The T-Files


Fri, 08 Feb 2008

Johnny can't add, part 8

External USB hard drives were on sale, so I picked up 500 GB from I-O Data and thanks to Time Machine now have a decent backup system in place. An interesting fact about hard disks is that there are two ways to count data volumes. Usually a kilobyte has 1024 bytes, with admittedly is somewhat at odds with the metric system. Hard disk makers call 1000 bytes a kilobyte. That is not much of a difference (2.35%), so you can ignore that as a marketing oddity, but the discrepancy grows dramatically as we get towards terabyte disks. A 1 MB hard disk really only holds 95.3% of a megabyte, a 1 GB disk only 93.1% of a GB, and my new 500 GB disk has only 465 GB.

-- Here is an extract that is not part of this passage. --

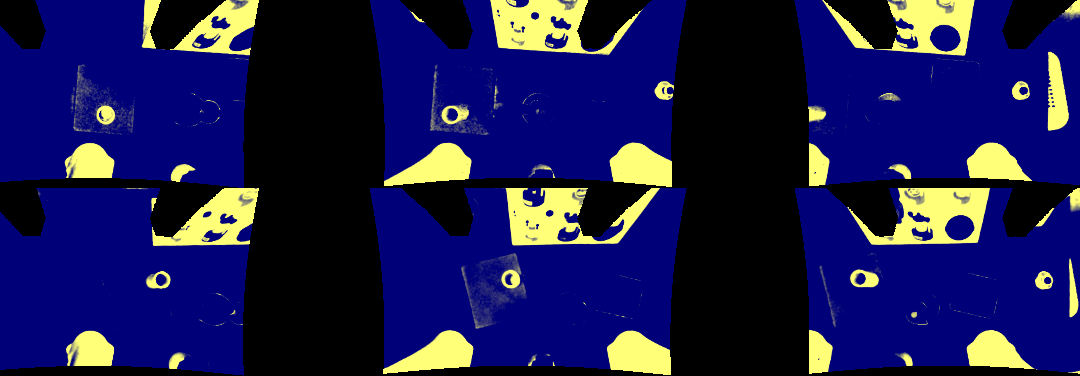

PS:Caption inspired by Mike Camino Pinkerton's remarks on mathematics, marketing and McDonalds.

DTrace Envy

Probably the most acclaimed technology to come out of Sun Microsystems recently is DTrace, the dynamic tracing framework for Solaris (which Apple also ported for and included in Leopard). DTrace allows to inject so-called probes into the running operating system and applications in order to gather data to tune or troubleshoot them. Probes are written in a simple programming language called D, creating probes requires no changes to the code being probed, and DTrace support has no performance impact unless the probes are actually enabled.

I really want to have something similar for Java, in order to troubleshoot tricky support issues at customer sites. At least a simple version (with only JVM-level and no application-specific instrumentation points) should be possible using the existing JVM tracing and debugging interfaces. I picture something like inserting a little script that fires when a specific method is called with a specific set of arguments and then logs a message or starts a timer or increases a counter. Half a day of searching did unfortunately not turn up an easy-to-use and painless-to-deploy tool, although I am sure there must be something.

As it is, we have to rely on logging, the catch being, of course, that appropriate trace messages need to be in the code in the first place, which more often than not they are not, requiring a patch release with all the costs and delays associated to it. And even if the messages are there, they of course only appear when trace logging is enabled, and even when only enabling tracing for the bare minimum of log categories required, there will usually be a lot of output unrelated to the problem at hand that need to be manually filtered.

Update: I am aware that DTrace is available on the latest JVM for Solaris and Mac OS X, but that will not help me with Java5 on RedHat, which is what we deploy on. I was looking for a Javaland solution that works with older/other JVM/OS.